Cross‐priming of TCD8+ specific for cell‐associated antigens

Abstract

TCD8+ of the adaptive immune system play critical roles in the host defence against viruses and other pathogens through elimination of infected host cells. After infection, TCD8+ proliferate and adopt effector functions following recognition of specific antigenic‐peptides in the groove of a MHC class I molecule expressed by antigen presenting cells (APC). Professional APCs such as dendritic cells (DCs) are specialized for the priming and activation of naïve TCD8+. DCs are the key cell type responsible for T cell priming. They can either be directly infected and present viral antigens (direct‐priming) or phagocytose infected cell debris and process and present phagocytosed antigens to the specific TCD8+ (cross‐priming). Little is known about the actual contribution of direct versus cross‐priming during an immune response against viral infections. Understanding how DCs regulate TCD8+ responses is central for our ability to favourably manipulate the immune system as well as develop effective targeting strategies for optimal anti‐viral and antitumoral vaccination. To determine the contributions of direct versus cross‐priming to the clearance of an in vivo viral infection, we generated a Cre‐indicator transgenic mouse model utilising cutaneous HSV‐Cre infection to conditionally trigger model antigen expression in infected cells. This was expected to enable us to discriminate between virally infected and hence direct‐presenting DCs from uninfected and cross‐presenting ones in vivo for the first time. Unexpectedly, all generated transgenic mouse lines showed various levels of tolerance towards our model antigen due to undesired protein leakiness at steady state. However, TCD8+ in these neo‐transgene expresser transgenic mice possessed antigen ignorant properties and were non‐specifically activated following acute viral infection and the introduction of other innate immune cell ligands. Therefore, although these generated transgenic mice could not be used for their initial study purpose, their varying expression levels of model antigen make them an excellent model for studying peripheral tolerance induction and its maintenance.

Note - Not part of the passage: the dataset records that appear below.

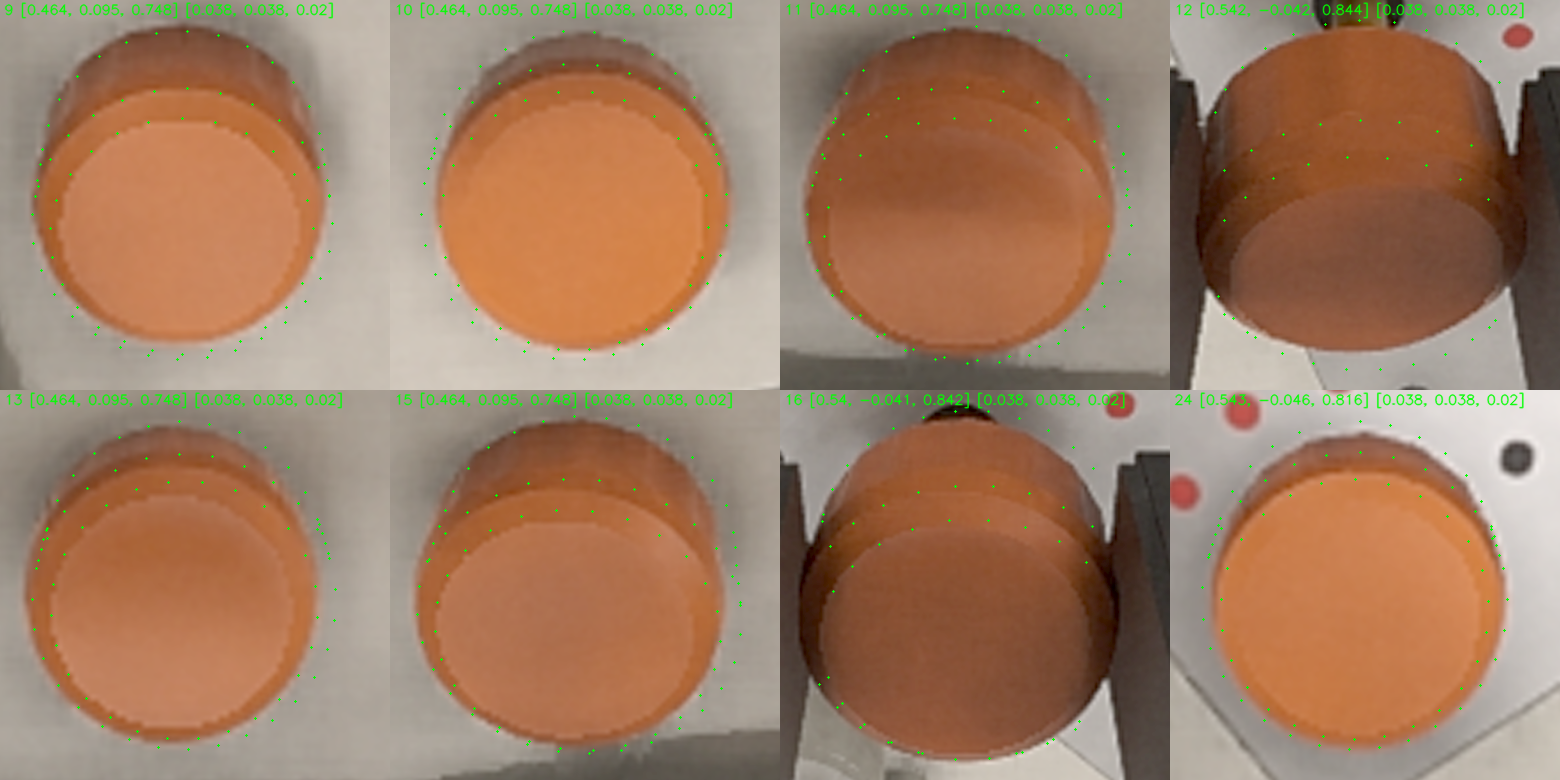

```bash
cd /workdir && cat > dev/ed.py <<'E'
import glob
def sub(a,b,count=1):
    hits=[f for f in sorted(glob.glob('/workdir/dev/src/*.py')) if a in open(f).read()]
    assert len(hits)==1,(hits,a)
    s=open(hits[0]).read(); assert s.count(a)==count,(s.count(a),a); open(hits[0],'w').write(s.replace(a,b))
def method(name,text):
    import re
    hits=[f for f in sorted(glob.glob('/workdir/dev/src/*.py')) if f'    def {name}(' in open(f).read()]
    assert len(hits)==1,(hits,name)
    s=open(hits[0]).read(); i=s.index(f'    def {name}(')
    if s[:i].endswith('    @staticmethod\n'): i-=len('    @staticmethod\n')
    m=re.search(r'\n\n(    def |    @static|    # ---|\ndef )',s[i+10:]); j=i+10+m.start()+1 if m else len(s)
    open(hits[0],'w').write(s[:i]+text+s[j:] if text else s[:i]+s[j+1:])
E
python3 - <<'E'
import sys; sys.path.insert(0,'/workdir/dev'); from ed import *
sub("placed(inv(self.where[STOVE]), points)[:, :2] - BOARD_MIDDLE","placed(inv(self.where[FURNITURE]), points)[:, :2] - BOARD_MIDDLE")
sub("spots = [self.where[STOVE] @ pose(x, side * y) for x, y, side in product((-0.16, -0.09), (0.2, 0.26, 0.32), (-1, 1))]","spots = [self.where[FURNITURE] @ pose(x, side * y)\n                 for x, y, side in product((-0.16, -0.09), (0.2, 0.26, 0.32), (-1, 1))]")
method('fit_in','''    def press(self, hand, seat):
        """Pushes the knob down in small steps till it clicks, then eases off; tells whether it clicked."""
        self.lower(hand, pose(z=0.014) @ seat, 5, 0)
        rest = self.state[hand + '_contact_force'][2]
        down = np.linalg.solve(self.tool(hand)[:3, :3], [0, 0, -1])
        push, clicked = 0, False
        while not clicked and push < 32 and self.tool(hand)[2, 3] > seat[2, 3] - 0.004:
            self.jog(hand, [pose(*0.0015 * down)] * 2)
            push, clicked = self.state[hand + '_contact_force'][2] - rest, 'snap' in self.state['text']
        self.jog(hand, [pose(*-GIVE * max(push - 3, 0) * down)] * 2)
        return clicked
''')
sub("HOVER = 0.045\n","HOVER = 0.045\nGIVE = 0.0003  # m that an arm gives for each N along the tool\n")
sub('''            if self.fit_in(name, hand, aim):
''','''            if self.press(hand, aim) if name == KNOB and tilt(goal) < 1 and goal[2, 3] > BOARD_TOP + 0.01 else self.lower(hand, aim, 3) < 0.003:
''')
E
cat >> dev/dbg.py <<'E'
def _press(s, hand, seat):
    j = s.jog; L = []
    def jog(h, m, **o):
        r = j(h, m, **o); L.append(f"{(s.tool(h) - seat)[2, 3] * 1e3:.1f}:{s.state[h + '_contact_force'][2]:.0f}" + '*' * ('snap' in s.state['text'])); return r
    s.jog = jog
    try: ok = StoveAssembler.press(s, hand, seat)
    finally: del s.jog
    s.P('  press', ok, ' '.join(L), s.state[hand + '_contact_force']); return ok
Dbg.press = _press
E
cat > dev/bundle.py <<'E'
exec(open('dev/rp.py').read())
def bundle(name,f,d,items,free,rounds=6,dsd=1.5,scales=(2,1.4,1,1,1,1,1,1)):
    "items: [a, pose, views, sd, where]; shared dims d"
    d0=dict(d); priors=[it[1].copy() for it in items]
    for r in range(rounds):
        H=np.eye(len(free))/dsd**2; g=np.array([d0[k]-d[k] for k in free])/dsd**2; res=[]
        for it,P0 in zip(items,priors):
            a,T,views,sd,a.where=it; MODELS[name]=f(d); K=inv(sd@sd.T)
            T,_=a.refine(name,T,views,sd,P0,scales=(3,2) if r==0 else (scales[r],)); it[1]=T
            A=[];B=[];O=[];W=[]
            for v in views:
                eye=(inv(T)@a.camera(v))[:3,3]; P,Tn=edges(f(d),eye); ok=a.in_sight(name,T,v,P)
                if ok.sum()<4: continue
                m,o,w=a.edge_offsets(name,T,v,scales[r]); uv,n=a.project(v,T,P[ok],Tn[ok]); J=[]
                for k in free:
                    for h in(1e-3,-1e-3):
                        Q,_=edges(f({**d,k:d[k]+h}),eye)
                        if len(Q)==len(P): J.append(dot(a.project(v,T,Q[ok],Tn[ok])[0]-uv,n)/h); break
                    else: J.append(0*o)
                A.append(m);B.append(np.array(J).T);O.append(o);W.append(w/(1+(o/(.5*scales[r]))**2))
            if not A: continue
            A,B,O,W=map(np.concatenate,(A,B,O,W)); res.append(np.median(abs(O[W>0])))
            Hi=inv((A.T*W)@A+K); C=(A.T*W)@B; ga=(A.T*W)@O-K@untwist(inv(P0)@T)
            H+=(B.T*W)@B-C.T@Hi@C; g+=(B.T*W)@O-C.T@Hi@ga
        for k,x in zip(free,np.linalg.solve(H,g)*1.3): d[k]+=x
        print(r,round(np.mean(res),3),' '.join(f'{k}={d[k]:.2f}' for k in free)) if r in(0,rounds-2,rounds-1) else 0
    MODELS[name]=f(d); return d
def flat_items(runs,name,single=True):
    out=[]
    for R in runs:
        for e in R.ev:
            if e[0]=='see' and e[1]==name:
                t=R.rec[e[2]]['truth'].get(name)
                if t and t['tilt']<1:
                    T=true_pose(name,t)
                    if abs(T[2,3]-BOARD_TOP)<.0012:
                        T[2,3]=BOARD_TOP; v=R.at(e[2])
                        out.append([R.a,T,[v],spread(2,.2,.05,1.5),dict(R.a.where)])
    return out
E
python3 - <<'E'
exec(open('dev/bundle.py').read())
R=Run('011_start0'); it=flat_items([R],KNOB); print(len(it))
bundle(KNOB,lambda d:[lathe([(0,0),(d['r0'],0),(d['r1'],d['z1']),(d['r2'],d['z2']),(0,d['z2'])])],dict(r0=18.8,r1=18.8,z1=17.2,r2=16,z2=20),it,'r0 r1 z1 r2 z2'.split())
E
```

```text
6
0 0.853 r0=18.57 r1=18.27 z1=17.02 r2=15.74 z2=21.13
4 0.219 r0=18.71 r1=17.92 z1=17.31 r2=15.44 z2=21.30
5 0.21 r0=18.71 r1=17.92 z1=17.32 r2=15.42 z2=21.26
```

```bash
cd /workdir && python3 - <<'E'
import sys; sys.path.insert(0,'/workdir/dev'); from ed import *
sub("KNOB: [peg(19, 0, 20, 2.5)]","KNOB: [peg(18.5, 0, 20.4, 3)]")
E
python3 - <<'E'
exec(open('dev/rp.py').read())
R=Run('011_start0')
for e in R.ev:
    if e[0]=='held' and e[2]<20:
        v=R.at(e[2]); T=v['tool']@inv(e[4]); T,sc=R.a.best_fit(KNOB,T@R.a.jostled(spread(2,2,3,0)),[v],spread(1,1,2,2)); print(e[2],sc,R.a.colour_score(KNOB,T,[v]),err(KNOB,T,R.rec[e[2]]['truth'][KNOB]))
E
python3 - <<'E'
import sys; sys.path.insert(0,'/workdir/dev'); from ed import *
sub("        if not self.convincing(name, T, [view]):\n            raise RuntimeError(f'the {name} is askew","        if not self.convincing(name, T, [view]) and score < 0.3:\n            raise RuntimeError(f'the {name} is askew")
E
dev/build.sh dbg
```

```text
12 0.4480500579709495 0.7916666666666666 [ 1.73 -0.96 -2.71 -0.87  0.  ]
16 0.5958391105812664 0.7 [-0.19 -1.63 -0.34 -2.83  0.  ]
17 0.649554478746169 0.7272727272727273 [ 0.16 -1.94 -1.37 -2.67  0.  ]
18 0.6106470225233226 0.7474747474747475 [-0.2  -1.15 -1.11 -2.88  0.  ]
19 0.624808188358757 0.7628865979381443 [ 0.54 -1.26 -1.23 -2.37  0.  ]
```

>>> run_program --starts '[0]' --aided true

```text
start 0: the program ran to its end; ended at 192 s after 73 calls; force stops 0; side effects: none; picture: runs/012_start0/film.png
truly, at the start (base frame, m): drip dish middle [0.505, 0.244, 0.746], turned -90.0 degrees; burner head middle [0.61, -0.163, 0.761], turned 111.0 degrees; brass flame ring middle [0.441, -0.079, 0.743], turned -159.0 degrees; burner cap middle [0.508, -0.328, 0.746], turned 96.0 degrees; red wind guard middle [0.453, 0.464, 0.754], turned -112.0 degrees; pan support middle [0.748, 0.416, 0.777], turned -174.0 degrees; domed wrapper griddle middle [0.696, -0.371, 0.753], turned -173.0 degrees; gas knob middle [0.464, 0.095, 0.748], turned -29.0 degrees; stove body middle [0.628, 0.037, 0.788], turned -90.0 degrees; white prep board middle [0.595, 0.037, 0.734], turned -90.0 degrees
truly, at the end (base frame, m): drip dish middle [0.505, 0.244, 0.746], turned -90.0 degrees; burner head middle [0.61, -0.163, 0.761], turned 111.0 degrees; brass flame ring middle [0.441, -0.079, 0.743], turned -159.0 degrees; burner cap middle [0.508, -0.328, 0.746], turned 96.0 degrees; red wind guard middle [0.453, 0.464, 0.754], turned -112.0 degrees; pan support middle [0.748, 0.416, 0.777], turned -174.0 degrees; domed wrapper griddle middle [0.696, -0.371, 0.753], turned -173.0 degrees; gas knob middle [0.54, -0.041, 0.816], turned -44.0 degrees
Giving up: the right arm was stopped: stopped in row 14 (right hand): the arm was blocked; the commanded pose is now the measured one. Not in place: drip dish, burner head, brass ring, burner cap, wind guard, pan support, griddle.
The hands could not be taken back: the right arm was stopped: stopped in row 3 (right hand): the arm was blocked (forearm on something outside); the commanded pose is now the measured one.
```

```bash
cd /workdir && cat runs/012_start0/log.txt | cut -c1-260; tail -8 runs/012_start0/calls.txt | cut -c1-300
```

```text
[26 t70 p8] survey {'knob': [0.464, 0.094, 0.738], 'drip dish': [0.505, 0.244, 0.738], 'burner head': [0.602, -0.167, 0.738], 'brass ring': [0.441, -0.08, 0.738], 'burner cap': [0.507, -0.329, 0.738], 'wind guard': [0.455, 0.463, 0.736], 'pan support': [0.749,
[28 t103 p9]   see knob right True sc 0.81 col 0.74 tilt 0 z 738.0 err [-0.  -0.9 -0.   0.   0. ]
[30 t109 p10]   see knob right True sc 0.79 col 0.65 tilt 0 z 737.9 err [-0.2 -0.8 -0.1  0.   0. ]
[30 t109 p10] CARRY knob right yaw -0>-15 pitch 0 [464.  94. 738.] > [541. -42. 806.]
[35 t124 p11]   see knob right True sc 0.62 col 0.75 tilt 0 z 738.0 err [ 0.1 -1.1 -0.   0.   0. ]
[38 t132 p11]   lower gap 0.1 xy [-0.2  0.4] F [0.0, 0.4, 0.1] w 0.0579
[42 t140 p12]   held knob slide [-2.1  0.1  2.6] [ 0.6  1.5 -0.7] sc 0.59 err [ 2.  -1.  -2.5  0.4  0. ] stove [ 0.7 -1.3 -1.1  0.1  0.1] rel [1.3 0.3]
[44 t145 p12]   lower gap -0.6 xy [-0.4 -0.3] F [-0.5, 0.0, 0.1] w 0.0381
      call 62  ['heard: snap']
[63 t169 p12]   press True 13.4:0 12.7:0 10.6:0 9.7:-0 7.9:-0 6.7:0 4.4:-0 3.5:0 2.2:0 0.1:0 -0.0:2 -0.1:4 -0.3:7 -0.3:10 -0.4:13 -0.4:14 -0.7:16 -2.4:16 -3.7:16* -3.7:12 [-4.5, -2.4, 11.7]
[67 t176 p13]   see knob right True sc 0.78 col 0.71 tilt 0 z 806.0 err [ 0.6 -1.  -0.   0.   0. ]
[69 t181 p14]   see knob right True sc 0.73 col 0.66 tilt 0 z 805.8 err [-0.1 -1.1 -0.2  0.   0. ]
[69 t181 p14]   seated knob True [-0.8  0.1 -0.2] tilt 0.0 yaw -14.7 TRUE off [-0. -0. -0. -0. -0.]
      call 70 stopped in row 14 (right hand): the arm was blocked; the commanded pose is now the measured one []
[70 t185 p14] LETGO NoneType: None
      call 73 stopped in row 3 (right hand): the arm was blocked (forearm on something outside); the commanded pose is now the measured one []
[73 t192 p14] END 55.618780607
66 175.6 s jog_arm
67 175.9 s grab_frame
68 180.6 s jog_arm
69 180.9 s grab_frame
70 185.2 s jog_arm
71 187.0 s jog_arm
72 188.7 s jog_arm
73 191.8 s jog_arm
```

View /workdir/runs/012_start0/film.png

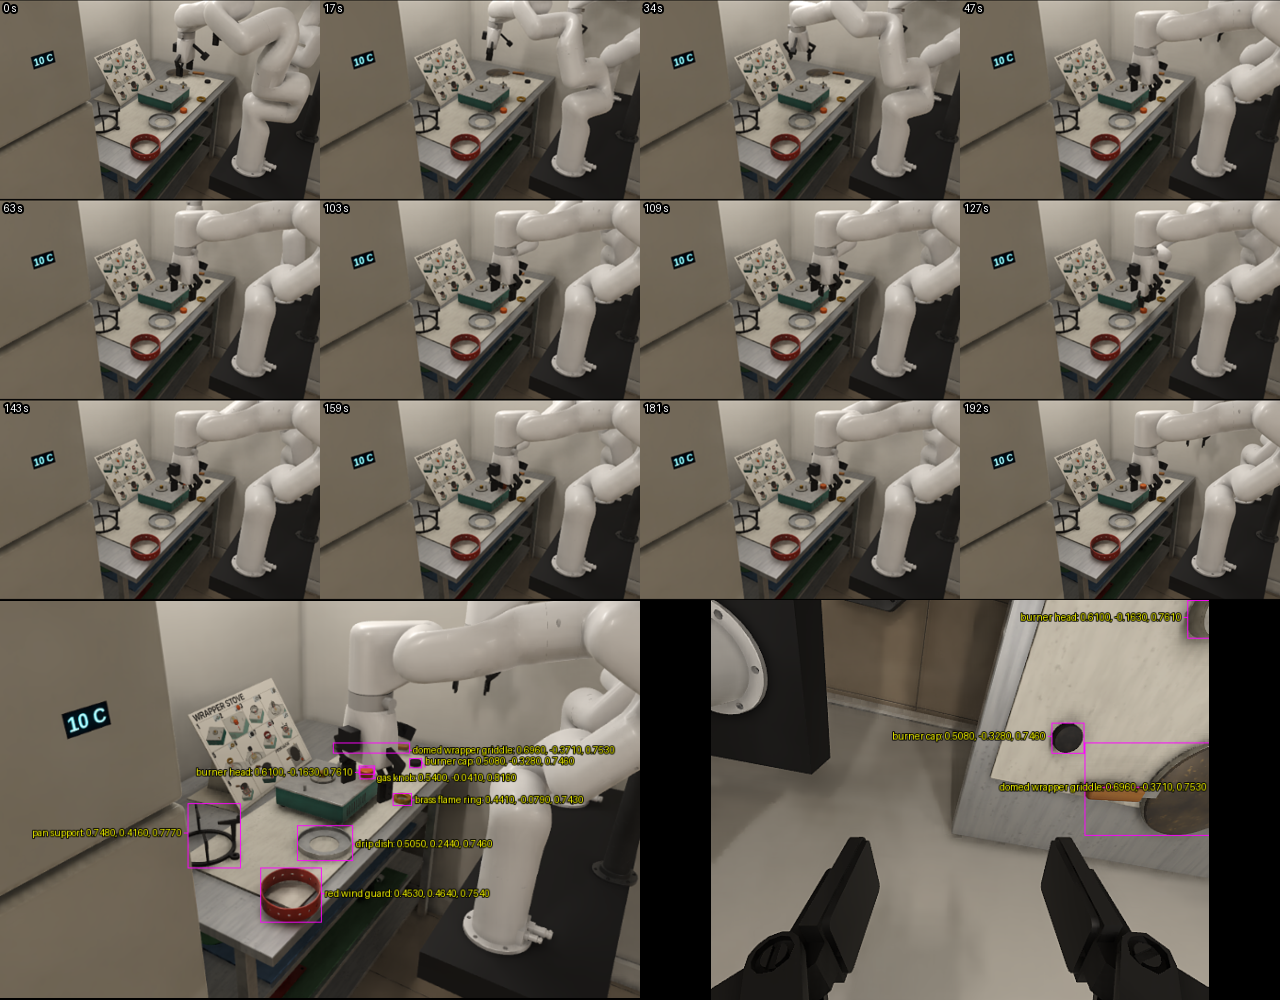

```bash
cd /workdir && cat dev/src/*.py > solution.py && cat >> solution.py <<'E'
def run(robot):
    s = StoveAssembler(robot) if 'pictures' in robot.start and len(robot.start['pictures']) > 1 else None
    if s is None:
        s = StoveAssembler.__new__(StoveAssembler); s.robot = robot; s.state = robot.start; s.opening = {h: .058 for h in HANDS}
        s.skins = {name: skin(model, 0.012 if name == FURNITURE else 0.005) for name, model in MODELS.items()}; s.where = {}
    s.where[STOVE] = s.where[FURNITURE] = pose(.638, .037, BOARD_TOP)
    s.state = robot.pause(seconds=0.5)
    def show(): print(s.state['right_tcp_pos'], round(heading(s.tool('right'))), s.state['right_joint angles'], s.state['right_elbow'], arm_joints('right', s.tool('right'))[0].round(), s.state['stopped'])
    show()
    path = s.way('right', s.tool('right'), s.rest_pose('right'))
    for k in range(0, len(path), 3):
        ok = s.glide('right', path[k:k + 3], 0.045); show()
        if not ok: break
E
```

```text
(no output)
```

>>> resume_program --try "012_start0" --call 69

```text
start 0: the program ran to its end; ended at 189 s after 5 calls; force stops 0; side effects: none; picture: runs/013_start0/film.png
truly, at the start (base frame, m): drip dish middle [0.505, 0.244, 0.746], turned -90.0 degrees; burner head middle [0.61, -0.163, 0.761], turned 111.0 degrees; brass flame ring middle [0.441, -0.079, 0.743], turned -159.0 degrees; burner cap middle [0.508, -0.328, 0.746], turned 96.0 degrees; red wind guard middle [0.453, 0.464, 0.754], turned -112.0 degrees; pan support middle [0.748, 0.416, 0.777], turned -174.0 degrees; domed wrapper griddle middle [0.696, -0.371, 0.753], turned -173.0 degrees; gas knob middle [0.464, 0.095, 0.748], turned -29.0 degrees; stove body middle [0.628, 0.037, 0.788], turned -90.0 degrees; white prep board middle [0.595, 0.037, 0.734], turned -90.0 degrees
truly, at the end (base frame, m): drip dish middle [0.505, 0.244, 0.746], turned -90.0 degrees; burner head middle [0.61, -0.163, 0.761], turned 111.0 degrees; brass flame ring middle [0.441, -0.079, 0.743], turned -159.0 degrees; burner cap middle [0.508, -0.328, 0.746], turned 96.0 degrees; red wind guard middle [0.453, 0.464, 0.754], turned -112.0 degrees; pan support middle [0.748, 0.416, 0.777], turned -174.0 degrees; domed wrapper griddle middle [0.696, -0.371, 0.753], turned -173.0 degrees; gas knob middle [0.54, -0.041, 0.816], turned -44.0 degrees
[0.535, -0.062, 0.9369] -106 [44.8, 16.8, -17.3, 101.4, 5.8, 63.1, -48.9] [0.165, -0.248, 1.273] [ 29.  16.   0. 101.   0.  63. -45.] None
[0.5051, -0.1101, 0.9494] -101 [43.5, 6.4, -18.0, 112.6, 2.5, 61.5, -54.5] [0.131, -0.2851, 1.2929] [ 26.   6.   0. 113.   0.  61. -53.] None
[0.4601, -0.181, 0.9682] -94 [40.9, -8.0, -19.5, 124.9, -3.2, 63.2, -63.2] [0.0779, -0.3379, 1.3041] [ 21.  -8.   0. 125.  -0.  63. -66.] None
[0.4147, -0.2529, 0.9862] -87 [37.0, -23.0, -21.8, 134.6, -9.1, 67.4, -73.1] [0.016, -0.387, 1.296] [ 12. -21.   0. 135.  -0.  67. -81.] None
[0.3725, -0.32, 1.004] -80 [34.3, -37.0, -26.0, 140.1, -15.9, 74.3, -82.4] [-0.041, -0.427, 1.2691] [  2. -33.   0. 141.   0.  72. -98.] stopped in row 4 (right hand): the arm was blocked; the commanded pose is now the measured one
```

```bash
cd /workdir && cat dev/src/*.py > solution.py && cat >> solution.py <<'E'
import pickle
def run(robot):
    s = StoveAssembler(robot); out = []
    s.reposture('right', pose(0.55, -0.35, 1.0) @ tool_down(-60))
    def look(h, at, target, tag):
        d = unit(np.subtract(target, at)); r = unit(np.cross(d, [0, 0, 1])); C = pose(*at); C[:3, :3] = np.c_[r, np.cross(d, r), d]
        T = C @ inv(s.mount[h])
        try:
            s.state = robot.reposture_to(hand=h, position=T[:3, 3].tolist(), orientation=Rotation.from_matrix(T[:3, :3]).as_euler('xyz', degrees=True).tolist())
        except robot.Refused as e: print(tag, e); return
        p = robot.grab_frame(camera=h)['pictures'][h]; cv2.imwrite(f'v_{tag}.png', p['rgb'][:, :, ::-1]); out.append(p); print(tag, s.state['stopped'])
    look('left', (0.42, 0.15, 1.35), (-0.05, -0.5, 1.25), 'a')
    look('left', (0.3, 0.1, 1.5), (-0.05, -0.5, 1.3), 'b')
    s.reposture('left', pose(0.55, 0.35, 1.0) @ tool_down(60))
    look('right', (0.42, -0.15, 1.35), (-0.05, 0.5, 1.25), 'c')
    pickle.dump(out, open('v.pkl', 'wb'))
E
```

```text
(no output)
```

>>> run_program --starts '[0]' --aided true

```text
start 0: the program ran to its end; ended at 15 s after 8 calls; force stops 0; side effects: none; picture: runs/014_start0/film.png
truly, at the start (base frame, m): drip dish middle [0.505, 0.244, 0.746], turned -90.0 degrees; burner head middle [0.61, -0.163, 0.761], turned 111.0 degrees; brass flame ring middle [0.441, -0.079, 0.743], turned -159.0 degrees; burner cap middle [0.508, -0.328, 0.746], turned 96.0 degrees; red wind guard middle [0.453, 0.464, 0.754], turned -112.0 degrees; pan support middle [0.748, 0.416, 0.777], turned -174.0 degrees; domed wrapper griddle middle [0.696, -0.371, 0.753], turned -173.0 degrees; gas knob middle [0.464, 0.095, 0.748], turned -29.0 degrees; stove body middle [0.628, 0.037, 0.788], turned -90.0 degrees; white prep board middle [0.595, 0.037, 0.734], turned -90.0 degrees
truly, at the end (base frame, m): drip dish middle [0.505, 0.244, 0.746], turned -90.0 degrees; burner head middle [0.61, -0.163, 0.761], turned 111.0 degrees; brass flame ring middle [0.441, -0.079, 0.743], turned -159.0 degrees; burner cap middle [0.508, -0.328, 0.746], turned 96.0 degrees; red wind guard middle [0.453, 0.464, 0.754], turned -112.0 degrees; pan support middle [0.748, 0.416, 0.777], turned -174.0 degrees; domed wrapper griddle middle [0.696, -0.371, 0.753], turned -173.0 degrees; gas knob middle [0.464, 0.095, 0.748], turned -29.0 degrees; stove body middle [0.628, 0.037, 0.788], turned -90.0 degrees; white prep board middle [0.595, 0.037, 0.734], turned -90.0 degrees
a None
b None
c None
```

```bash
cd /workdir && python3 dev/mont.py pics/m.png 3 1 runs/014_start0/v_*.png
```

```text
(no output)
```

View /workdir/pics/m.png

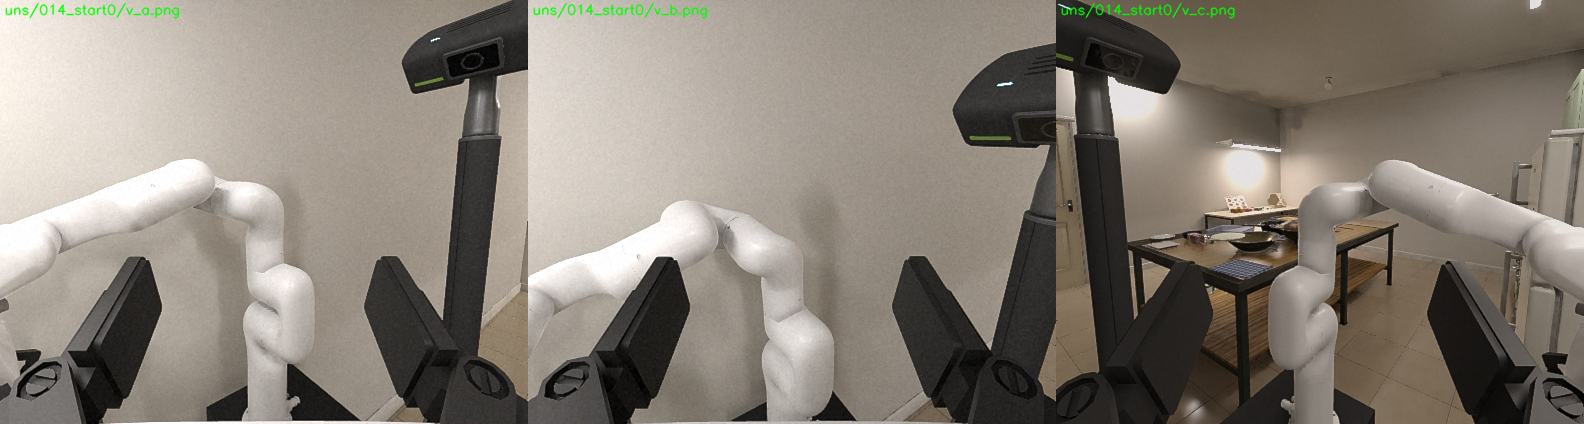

Cross‐priming is especially important for anti‐tumour immunity as tumour cells, although carrying tumour associated antigens, do not activate naïve TCD8+ efficiently due to an absence of co‐stimulatory molecules. Remarkably, our group has recently shown that influenza A virus (IAV) infection of allogeneic cells led to tumour protection due to enhanced cross‐priming of TCD8+ specific to cellular antigen. We have previously demonstrated that this enhancement was partially mediated through TLR7 sensing and entirely dependent on MyD88 and IFN signalling pathways, yet independent of the IL‐1β‐inflammasome. To further increase our understanding of cross‐priming enhancement mechanisms found in our system, we have additionally investigated the involvement of other immunological mechanisms in this thesis. Here, we show that IAV enhanced crosspriming is independent from the IL‐18‐inflammasome signalling pathway but that TCD4+ helper play a surprisingly important role for optimal enhancement. Also, through investigations using Batf3‐/‐ mice, we not only confirm the specificity of CD8α+ and CD103+ DC subsets for cross‐presenting, but also demonstrated that there are two types of cross‐priming outcomes: a baseline cross‐priming that is innate signalling independent and an innate immune signal enhanced crosspriming pathway. Interestingly, both types of cross‐priming events were abolished in Batf3‐/‐ mice. This knowledge will be useful to aid future efforts to develop more robust cancer vaccines.

Finally, efficient antigen processing and presentation of the TCD8+ epitope is a central factor that determines the extent of specific T‐cell responses. Our group has identified the most immunodominant T‐cell response in the Balb/c mice after IAV infection. Interestingly, this novel epitope is encoded by the intronic region of the non‐structural protein mRNA. To dissect the mechanism of such epitope translation, as being either through spliced mRNA translation or generation using an alternative open reading frame (AltORF), we disabled splicing mechanisms and discovered that generation of the novel epitope occurred through AltORF translation. We will focus on the identification of the exact mechanism(s) underlying the efficient generation of this novel epitope as such mechanisms may provide a great opportunity for developing more efficient IAV T‐cell based vaccine strategies.